Her book includes a guide to Texas eco-regions, birding terminology, migratory flyways — birding is best done in Texas during spring and fall migrations — tips on how to plan your birding trip, birding by sound and birding with limited mobility.
Each entry includes the address of the described park, what to expect when you get there — "parking lot, short trail" for Devine Lake — as well as species spotted at that location based on the records on the website eBird.com, which is operated by the Audubon Society and Cornell Lab of Ornithology. The count for Devine Lake, updated since the book went to press: 273 species.
Recently, the American-Statesman ran a very popular story on backyard birding, a safe thing to pursue during lockdown. The count in or over our own South Austin garden so far: 46 species.
Parking lot birding can be done at safe physical distances. And while folks are not generally hitting the road, anytime you happen to be in an area in Texas, whip out Bristol’s book to find places near your community. With 90 locations to choose from, it’s easy to find a location near you.

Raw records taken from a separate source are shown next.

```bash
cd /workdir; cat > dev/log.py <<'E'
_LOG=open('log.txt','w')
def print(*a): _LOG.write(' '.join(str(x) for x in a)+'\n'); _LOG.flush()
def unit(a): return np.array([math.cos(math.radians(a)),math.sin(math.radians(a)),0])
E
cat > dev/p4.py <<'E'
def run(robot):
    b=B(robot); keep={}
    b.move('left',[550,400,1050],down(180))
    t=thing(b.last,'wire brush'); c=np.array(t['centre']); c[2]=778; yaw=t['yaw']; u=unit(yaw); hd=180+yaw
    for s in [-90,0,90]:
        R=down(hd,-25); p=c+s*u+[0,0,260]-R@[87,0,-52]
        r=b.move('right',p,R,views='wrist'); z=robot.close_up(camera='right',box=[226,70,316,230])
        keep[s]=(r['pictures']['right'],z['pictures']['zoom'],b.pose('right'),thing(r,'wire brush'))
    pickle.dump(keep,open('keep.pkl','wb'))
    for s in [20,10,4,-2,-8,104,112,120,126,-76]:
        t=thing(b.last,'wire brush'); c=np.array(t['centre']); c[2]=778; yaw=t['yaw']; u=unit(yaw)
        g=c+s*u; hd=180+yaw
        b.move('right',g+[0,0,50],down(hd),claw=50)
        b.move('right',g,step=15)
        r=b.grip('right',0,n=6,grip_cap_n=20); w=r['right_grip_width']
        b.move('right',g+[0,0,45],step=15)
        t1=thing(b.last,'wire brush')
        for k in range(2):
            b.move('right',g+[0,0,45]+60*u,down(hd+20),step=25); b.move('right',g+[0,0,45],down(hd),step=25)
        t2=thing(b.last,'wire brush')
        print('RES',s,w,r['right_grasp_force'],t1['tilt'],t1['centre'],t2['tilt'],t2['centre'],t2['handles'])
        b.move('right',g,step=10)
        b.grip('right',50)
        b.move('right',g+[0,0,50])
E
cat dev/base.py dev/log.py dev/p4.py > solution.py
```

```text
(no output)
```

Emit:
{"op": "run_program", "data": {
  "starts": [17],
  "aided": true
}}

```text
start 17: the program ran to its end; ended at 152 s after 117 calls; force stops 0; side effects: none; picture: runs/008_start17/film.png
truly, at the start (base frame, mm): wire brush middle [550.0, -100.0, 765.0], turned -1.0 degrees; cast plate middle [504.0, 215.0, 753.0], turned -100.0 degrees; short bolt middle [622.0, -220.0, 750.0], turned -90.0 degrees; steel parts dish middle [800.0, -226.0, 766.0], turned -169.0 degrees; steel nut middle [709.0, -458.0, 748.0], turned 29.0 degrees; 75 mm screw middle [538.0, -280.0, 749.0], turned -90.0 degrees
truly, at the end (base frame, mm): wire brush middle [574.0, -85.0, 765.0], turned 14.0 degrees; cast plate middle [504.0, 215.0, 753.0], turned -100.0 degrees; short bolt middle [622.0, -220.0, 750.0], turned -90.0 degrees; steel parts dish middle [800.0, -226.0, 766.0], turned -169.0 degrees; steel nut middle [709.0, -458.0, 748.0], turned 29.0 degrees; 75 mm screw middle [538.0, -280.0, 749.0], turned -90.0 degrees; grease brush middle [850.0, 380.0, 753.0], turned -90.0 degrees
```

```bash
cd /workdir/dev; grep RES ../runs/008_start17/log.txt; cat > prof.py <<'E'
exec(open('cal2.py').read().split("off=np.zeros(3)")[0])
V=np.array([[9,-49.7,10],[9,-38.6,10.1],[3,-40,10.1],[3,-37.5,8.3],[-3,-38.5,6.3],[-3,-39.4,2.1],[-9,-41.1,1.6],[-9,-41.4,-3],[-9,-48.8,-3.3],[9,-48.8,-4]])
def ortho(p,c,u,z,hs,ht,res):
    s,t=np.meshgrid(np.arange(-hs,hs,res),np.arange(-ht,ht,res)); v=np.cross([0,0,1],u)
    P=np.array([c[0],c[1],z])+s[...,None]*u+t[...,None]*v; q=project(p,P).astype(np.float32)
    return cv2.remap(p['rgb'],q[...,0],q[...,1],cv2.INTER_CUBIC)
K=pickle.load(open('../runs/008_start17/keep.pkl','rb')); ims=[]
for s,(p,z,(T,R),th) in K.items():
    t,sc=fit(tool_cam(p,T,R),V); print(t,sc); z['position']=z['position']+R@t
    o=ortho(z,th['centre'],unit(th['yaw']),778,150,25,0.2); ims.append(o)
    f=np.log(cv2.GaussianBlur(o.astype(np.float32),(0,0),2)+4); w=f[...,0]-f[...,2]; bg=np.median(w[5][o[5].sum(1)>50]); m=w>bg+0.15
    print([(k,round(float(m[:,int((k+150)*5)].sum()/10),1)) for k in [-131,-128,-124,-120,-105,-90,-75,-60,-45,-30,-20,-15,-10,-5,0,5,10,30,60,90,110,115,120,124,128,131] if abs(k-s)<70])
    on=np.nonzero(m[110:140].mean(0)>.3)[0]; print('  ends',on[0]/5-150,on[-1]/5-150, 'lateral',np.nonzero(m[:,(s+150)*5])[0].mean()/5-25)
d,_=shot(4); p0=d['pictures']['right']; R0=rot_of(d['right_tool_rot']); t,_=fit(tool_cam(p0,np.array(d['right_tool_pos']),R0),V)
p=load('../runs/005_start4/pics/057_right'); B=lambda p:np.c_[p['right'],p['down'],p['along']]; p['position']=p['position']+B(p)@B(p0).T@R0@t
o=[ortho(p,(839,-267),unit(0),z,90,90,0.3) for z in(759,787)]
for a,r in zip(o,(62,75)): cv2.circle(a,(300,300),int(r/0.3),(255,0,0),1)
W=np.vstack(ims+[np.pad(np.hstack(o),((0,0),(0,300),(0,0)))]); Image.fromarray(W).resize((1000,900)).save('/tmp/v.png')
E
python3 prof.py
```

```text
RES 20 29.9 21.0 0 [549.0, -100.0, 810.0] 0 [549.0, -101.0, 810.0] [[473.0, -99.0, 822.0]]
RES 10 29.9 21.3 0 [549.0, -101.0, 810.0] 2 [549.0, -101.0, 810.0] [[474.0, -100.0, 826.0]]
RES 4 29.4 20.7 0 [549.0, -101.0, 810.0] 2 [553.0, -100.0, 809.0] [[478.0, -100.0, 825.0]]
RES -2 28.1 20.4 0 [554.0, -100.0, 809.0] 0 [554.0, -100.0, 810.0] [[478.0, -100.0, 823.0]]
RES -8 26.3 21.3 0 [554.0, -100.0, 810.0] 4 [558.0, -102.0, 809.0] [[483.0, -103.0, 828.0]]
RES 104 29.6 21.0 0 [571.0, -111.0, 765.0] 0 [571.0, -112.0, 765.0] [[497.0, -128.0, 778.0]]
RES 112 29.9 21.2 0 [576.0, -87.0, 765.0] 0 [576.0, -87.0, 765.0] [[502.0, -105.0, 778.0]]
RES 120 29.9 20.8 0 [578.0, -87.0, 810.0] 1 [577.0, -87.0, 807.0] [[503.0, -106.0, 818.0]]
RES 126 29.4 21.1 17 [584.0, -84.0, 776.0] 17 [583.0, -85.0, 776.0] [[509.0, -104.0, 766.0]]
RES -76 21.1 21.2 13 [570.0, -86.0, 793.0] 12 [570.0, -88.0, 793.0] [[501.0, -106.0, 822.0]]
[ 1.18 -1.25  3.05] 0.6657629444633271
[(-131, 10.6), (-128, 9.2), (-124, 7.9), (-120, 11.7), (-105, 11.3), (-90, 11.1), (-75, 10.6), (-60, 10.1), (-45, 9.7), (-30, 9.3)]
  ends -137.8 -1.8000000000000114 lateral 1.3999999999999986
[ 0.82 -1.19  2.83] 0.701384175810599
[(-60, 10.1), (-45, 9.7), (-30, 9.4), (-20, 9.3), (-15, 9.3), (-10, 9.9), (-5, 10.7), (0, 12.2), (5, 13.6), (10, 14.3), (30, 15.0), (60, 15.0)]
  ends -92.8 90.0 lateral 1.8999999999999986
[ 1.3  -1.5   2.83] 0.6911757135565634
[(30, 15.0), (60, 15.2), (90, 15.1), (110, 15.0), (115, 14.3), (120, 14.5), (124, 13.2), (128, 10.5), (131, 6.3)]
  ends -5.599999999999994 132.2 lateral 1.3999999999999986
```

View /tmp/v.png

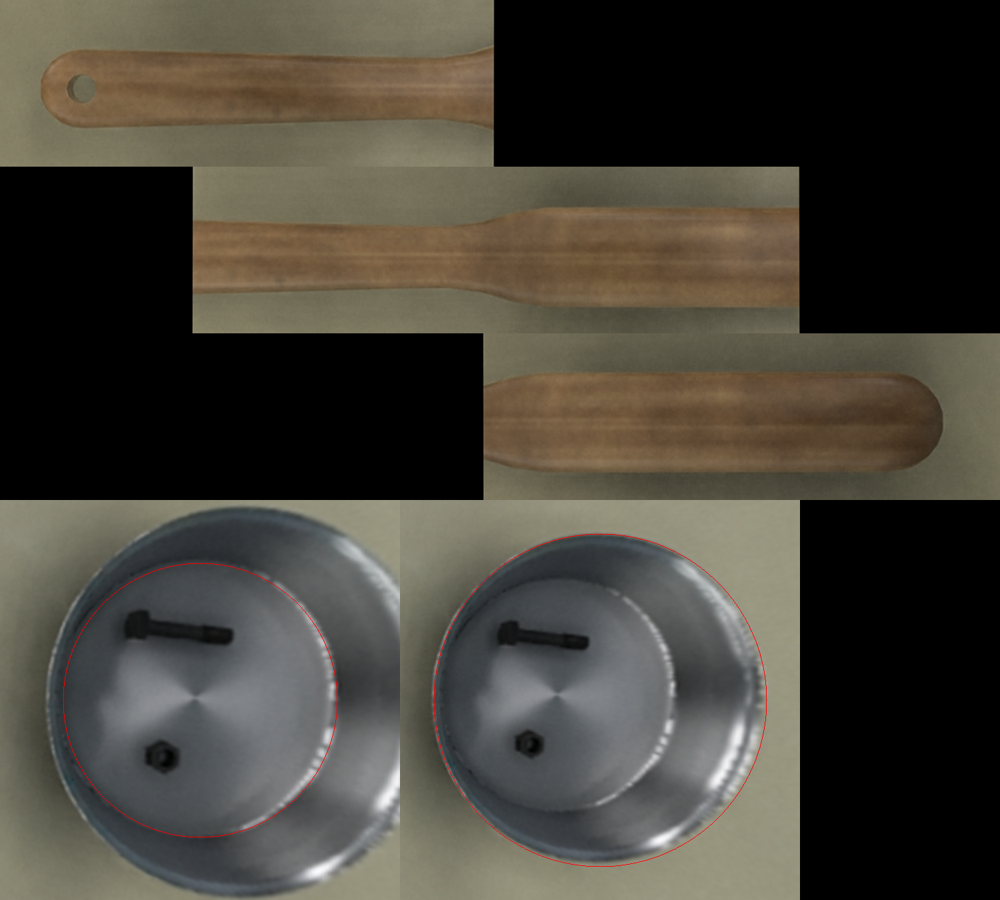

"Birding has not always been a lifelong passion of mine," Bristol writes in the book. "In fact, I arrived at the party rather late. And unlike many birders, I was not wowed by the activity right away. For most of my life, I spent my time in nature racing headlong down mountain trails, swimming in every body of water I came across, and riding horses deep into the woods."
A horseback riding injury made these activities off-limits for a while, leaving her frustrated, impatient and a little down. So her husband, another former park ranger now into tech, in an attempt to cheer Bristol up, took her on a "photo safari" around Austin. Then they took more such trips around Texas.
"My curiosity was sparked," she writes. "I wanted to know the names of the birds I was seeing. I wanted to hear their songs and understand their habits. Nature was the elixir that I needed to rebound from my physical and mental injury. And I soon craved more. The slow pace of birding didn’t always agree with me, but the immersion in nature did. It wasn’t long before most of our fall and spring trips revolved around birding."
Just as the coronavirus pandemic has, anecdotally, created more mental space and environmental quiet for backyard birding, it might also lead to a wider embrace of Bristol’s natural elixir that we need to rebound.
Correction: An earlier version of this story incorrectly referred to an oak mott as an elm mott.